Malicious PyPI Package Opens Backdoors on Windows, Linux, and Macs
Yet another malicious Python package has been spotted in the PyPI registry performing supply chain attacks to drop Cobalt Strike beacons and backdoors on Windows, Linux, and macOS systems.
PyPI is a repository of open-source packages that developers can use to share their work or benefit from the work of others, downloading the functional libraries required for their projects.
On May 17, 2022, threat actors uploaded a malicious package named ‘pymafka’ onto PyPI. The name is very similar to PyKafka, a widely used Apache Kafka client that counts over four million downloads on the PyPI registry.
The typo-squatted package only reached a download count of 325 before it got removed. However, it could still cause significant damage to those affected as it allows initial access to the internal network of the developer.
Sonatype discovered pymafka and reported it to PyPI, who removed it yesterday. Nevertheless, developers who downloaded it will have to replace it immediately and check their systems for Cobalt Strike beacons and Linux backdoors.
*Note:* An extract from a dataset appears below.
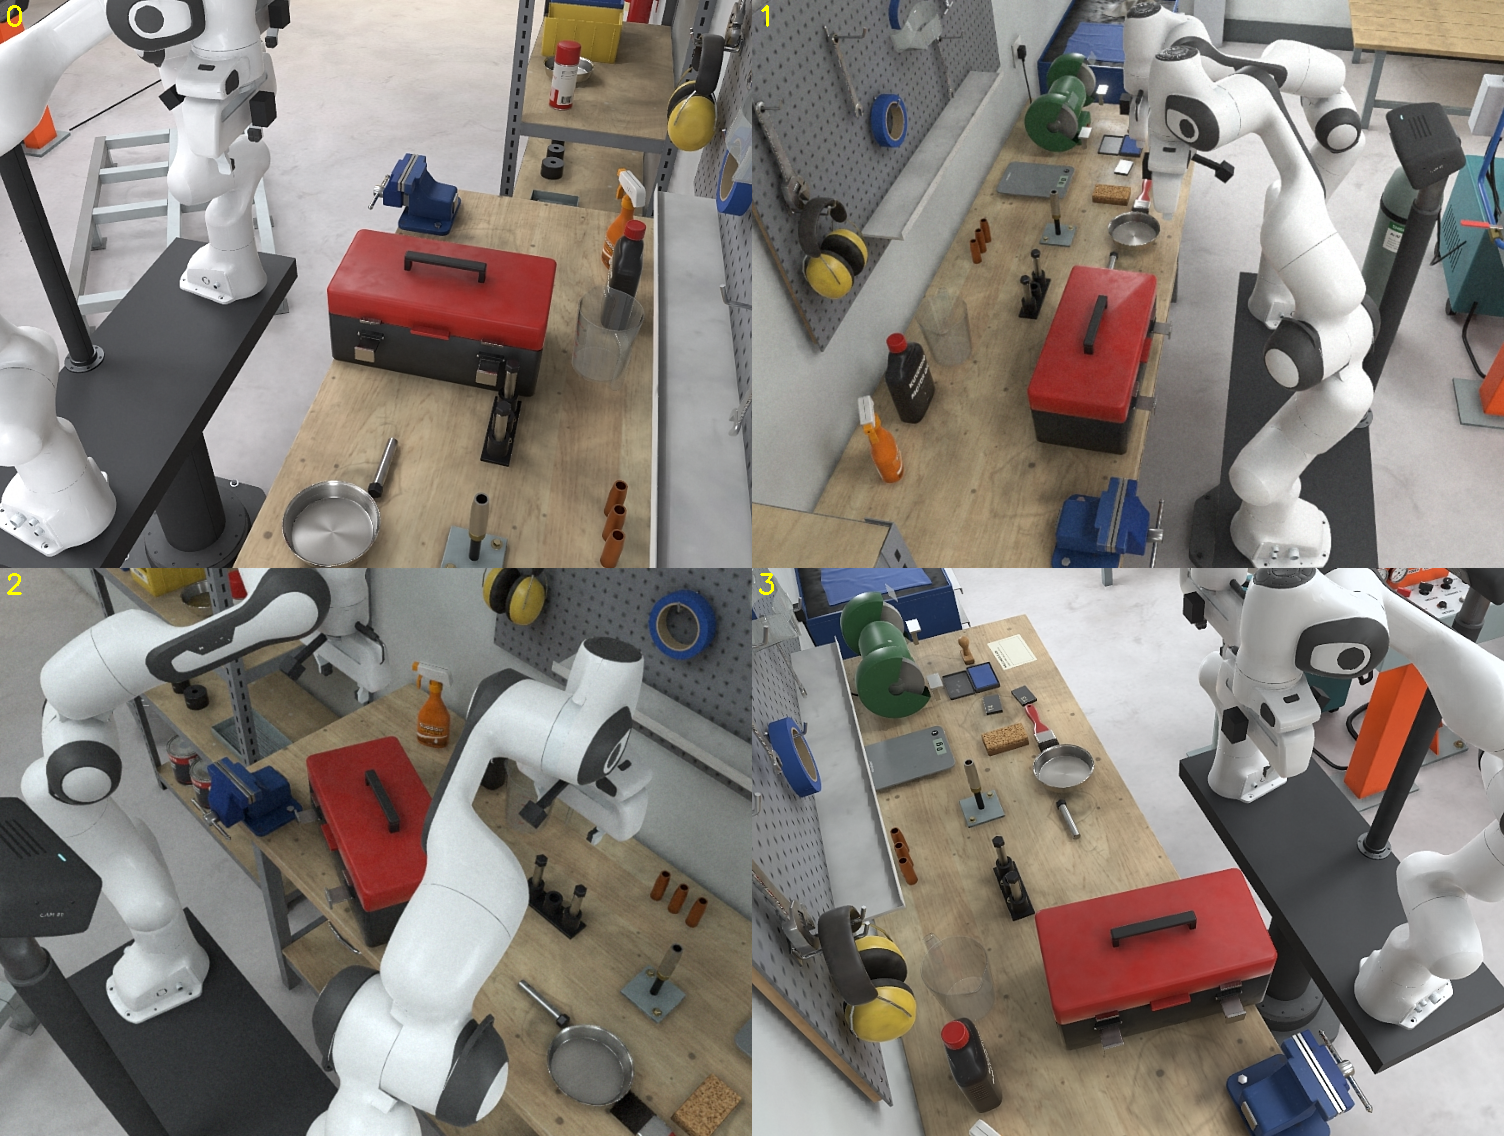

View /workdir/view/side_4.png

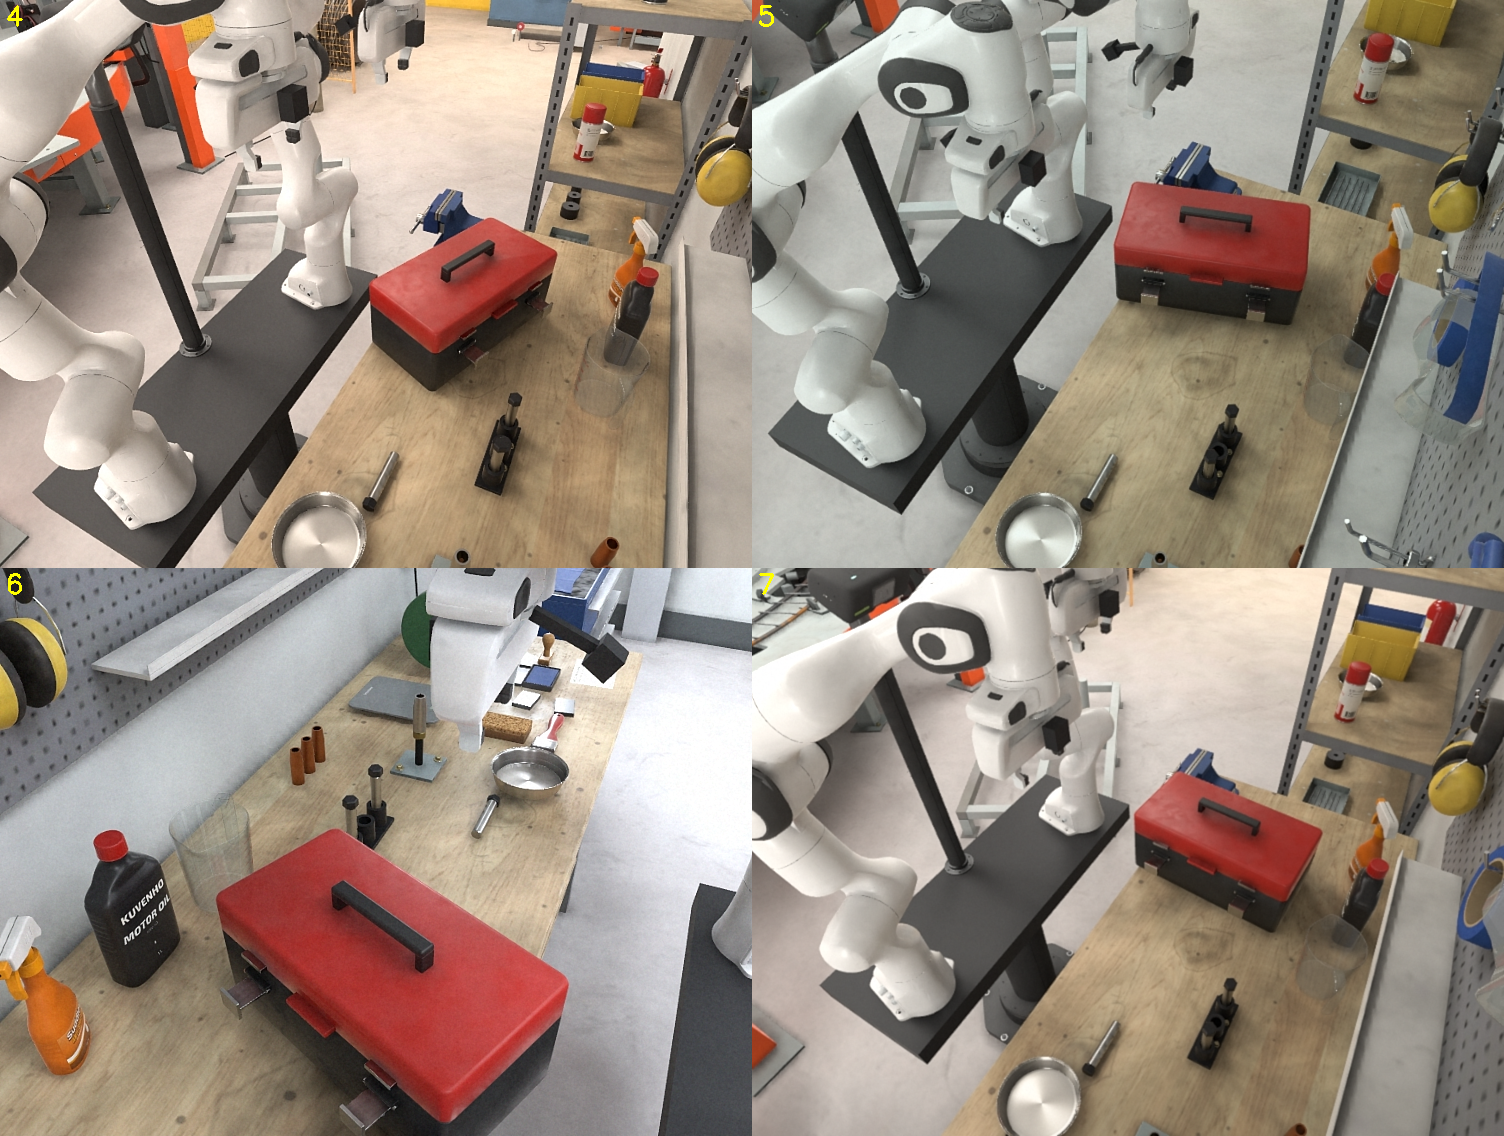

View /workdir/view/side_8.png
The PyMafka infection process
In a report by Ax Sharma, also a reporter at Bleeping Computer, the researcher explains that the infection begins with the execution of the ‘setup.py’ script found in the package.
This script detects the host operating system and, depending on whether it is Windows, Linux, or Darwin (macOS), fetches a compatible malicious payload that is executed on the system.
For Linux systems, the Python script connects to a remote URL at 188.8.131.52 and pipes the output to the bash shell. Unfortunately, that host is down at the time of this writing, so it is unclear what commands are executed, but it is believed to open a reverse shell.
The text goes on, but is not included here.